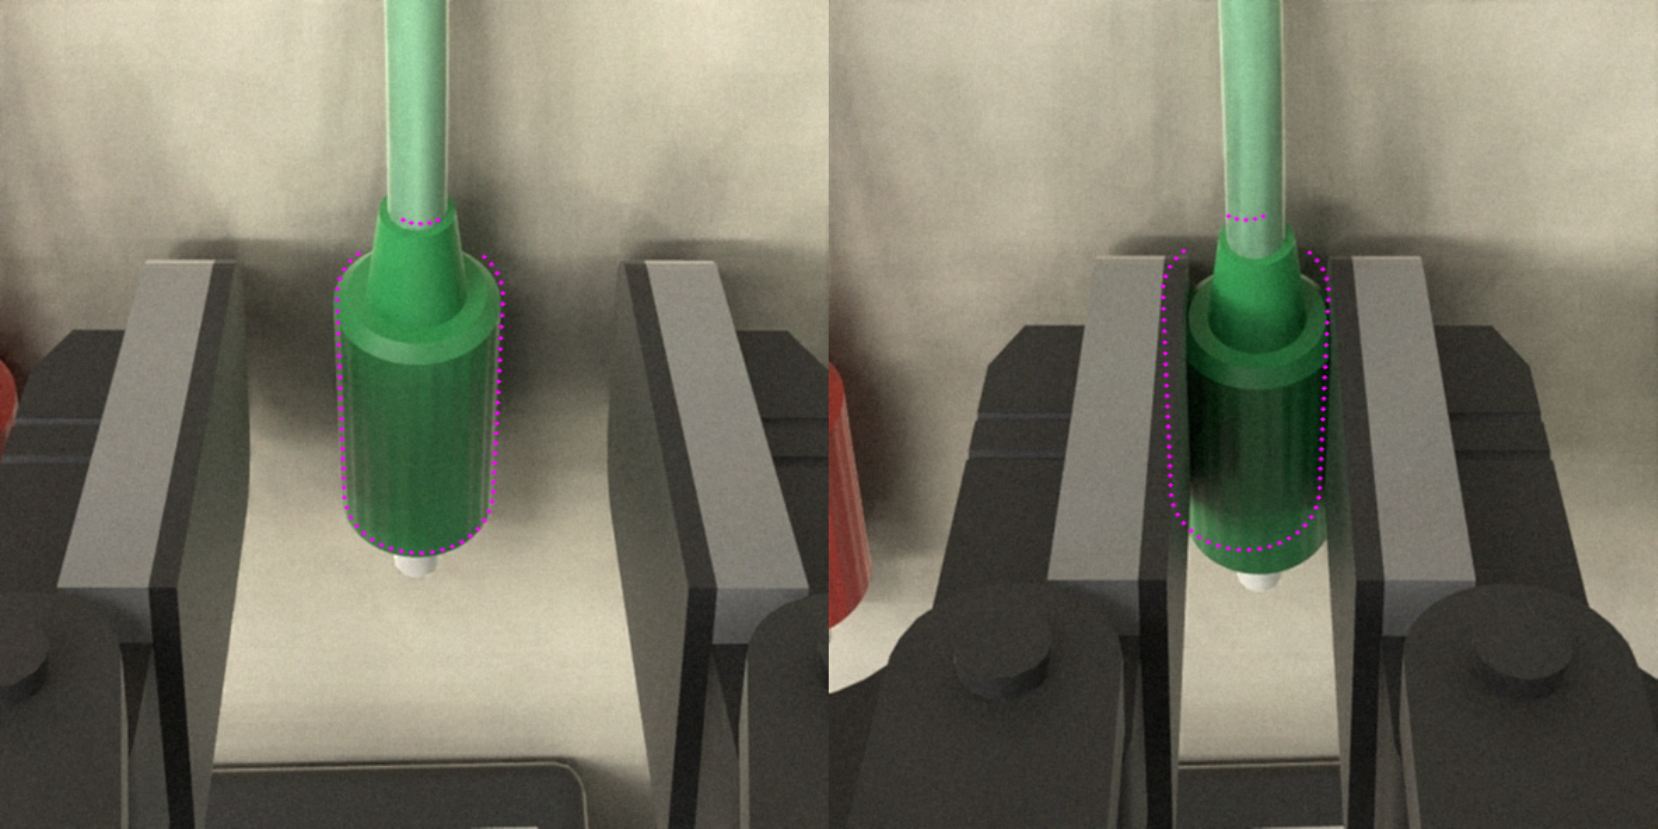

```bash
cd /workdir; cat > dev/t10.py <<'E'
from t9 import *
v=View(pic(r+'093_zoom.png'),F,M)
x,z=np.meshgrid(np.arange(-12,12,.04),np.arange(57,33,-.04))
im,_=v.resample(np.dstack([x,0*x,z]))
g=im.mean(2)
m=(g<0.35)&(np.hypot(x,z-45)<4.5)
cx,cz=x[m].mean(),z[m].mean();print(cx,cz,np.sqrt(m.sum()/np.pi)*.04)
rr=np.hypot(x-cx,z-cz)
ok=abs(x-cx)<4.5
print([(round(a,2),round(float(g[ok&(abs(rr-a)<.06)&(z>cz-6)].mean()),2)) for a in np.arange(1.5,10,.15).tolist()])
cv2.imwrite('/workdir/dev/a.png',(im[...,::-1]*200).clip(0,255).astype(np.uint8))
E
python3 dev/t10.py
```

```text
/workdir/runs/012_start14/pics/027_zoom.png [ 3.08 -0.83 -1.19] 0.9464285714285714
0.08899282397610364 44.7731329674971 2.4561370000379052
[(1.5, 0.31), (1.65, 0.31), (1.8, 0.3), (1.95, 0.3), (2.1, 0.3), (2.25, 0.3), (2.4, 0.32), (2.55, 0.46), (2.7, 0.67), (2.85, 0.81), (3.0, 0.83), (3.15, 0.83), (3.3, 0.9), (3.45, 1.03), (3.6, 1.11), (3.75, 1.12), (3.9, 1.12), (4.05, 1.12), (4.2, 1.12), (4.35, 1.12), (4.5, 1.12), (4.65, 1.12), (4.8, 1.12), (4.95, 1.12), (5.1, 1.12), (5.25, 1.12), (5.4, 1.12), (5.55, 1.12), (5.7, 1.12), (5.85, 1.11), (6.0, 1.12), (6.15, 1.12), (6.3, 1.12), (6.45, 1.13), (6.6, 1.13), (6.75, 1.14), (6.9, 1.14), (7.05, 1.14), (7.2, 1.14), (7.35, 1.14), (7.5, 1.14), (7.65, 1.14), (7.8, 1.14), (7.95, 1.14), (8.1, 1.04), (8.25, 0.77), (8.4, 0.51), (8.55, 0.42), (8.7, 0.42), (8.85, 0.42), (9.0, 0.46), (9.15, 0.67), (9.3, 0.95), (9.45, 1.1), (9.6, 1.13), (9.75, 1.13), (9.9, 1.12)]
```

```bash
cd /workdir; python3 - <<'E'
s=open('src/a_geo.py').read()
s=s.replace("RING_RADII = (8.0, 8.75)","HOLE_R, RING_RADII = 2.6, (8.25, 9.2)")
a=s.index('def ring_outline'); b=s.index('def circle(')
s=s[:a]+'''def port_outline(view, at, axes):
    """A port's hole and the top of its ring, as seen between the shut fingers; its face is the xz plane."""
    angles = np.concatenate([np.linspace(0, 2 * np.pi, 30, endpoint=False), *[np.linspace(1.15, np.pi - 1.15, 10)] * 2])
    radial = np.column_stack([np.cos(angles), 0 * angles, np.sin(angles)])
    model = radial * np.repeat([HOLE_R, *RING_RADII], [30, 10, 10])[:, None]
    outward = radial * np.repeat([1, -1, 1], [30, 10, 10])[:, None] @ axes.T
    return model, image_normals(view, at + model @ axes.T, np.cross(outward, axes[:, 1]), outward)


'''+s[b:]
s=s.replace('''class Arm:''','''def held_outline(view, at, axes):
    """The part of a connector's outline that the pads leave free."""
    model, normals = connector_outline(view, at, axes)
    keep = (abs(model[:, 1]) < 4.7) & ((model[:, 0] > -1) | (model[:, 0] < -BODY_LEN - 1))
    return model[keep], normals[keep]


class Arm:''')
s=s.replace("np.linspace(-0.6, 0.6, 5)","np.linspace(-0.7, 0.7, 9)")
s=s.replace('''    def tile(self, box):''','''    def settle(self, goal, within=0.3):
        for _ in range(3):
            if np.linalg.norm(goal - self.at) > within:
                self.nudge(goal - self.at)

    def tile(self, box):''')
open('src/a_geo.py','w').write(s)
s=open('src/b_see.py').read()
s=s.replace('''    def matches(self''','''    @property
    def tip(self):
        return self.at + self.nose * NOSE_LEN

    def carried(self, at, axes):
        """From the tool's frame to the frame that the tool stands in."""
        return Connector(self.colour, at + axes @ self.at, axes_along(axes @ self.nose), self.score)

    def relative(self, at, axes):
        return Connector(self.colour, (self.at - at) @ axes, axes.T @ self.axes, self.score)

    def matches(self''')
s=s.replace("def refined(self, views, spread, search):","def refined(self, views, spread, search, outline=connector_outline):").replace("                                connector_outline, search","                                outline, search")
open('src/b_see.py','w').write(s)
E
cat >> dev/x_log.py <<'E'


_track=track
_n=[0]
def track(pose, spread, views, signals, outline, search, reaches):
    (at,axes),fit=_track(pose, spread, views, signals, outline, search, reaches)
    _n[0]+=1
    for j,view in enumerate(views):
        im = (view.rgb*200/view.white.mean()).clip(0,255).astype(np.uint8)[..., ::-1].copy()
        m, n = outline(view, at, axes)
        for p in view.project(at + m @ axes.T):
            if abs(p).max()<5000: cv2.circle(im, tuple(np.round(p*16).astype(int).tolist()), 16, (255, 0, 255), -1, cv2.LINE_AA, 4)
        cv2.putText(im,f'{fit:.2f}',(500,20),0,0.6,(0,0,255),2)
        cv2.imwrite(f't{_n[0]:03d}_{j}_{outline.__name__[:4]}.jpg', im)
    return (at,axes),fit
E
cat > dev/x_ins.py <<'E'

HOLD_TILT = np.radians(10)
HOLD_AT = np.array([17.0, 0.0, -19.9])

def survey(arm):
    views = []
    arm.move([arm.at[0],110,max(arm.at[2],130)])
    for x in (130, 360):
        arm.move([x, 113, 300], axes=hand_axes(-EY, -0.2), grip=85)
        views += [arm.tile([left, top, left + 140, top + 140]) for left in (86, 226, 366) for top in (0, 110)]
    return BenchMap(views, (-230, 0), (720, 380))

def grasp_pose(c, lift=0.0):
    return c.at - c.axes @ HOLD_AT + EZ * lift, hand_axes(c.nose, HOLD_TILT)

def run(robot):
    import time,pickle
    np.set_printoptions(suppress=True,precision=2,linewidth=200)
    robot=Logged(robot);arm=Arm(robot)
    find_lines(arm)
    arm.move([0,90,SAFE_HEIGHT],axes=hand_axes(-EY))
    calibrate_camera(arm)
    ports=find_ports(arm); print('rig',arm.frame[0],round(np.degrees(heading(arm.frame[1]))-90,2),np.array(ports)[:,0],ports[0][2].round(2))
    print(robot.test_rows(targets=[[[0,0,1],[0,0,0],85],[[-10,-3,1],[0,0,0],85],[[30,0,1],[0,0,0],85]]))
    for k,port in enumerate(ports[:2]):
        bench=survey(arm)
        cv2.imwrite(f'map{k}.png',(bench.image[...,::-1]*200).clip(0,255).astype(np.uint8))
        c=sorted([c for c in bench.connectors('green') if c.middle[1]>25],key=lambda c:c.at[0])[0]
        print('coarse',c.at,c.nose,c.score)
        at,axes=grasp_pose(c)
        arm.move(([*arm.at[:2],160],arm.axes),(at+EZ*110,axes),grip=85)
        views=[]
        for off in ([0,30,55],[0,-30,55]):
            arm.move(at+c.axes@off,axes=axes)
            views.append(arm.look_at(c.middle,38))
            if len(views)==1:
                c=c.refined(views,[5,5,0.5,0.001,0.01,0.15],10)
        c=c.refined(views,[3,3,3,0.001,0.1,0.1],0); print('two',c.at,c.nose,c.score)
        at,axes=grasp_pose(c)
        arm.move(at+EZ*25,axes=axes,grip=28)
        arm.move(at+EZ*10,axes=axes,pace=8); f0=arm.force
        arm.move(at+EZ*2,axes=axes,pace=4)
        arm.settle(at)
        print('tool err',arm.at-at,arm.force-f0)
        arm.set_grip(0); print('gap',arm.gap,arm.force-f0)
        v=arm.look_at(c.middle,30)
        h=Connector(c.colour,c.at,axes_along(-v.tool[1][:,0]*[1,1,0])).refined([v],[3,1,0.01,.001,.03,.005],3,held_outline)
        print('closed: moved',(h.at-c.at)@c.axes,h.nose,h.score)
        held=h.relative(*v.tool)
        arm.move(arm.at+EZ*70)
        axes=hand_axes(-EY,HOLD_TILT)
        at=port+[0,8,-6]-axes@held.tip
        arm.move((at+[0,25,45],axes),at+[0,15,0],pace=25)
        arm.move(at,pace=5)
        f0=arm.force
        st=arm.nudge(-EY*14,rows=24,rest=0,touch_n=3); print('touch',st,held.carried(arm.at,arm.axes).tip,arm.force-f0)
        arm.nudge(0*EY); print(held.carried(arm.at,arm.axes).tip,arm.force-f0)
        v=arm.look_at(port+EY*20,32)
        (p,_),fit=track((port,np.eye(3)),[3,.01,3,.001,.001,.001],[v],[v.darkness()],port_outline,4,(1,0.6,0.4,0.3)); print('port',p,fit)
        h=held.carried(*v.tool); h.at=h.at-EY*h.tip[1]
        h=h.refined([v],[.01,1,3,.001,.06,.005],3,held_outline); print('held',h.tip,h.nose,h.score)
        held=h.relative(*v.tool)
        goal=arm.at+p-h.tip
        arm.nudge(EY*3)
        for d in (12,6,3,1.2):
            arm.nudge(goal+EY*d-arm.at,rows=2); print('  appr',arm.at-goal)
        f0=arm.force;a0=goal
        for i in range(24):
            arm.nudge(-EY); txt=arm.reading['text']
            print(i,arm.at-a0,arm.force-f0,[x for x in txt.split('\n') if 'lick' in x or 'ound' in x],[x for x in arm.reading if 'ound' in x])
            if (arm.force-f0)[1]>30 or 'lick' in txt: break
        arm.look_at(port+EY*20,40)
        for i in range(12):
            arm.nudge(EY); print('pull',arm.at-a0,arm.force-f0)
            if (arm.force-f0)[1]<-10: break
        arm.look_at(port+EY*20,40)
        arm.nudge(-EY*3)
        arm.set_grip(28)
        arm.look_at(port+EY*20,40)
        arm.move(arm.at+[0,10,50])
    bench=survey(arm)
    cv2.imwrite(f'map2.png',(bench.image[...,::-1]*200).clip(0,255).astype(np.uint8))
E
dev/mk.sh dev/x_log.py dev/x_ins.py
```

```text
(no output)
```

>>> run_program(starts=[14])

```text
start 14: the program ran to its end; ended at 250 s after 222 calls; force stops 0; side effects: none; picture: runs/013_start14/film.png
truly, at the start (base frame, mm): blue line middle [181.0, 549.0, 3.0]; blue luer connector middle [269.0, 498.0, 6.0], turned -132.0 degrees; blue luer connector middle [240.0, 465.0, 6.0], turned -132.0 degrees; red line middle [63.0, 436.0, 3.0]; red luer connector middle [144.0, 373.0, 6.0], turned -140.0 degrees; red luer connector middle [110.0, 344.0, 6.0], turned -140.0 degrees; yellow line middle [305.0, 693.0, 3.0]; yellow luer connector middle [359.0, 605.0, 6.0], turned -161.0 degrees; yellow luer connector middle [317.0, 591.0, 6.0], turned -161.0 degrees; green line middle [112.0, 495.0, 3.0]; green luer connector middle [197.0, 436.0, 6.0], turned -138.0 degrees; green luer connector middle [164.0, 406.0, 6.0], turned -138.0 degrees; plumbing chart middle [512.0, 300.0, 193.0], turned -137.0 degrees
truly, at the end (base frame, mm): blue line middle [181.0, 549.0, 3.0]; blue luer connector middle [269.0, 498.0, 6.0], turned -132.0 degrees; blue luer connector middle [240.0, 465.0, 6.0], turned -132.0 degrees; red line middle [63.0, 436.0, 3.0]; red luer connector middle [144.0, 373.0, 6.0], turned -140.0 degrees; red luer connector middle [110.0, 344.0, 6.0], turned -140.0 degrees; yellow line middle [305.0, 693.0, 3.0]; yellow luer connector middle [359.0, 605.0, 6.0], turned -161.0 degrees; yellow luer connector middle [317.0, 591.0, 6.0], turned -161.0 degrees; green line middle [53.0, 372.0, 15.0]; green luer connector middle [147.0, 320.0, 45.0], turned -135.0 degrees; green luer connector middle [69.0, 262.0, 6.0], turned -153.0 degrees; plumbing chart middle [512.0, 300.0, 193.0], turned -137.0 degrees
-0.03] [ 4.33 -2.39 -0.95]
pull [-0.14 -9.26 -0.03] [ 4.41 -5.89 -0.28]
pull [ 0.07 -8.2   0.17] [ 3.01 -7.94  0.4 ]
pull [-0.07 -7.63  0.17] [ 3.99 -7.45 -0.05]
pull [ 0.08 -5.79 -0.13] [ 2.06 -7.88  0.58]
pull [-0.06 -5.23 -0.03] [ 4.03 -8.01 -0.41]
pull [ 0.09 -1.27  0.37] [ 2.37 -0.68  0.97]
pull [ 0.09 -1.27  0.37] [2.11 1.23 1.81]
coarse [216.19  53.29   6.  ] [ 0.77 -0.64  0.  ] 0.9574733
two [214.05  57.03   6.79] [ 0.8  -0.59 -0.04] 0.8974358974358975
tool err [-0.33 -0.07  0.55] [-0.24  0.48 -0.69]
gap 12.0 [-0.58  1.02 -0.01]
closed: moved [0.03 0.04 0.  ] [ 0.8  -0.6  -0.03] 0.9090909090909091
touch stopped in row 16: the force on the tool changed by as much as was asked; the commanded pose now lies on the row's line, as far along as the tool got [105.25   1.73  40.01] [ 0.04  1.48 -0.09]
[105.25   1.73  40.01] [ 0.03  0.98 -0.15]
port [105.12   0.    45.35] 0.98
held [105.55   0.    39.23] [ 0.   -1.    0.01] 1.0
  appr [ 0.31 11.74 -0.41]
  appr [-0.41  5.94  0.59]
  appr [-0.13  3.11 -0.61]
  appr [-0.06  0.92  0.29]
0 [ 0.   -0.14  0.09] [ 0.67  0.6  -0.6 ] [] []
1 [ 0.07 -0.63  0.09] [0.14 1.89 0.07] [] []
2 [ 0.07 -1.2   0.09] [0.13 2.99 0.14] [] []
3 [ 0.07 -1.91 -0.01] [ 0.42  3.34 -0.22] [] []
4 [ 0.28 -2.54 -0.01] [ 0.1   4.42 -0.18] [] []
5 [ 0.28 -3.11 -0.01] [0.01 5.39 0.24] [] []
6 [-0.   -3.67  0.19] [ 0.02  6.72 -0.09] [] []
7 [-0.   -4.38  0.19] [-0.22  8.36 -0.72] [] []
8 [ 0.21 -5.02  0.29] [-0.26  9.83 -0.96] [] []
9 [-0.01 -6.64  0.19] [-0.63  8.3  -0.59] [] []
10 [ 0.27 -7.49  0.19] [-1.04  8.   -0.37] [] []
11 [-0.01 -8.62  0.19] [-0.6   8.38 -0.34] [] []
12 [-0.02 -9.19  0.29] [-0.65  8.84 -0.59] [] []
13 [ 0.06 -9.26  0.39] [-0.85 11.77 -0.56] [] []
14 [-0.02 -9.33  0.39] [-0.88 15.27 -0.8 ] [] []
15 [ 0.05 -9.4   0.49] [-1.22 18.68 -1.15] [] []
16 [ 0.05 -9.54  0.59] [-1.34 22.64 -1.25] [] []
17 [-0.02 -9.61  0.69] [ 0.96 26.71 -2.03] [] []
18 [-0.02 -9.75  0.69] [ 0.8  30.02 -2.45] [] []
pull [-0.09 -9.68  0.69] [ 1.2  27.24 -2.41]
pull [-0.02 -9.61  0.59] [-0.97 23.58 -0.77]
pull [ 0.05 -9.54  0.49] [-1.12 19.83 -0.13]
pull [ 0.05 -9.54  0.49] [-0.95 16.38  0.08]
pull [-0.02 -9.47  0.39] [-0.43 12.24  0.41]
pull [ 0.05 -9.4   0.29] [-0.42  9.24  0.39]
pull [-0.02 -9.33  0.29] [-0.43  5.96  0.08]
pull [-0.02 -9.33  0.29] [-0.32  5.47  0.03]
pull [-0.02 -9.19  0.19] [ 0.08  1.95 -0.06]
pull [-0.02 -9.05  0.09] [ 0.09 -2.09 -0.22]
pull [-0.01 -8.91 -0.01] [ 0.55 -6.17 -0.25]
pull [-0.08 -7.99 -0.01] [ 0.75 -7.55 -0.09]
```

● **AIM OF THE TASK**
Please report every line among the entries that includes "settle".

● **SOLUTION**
s=s.replace('''    def tile(self, box):''','''    def settle(self, goal, within=0.3):
        arm.settle(at)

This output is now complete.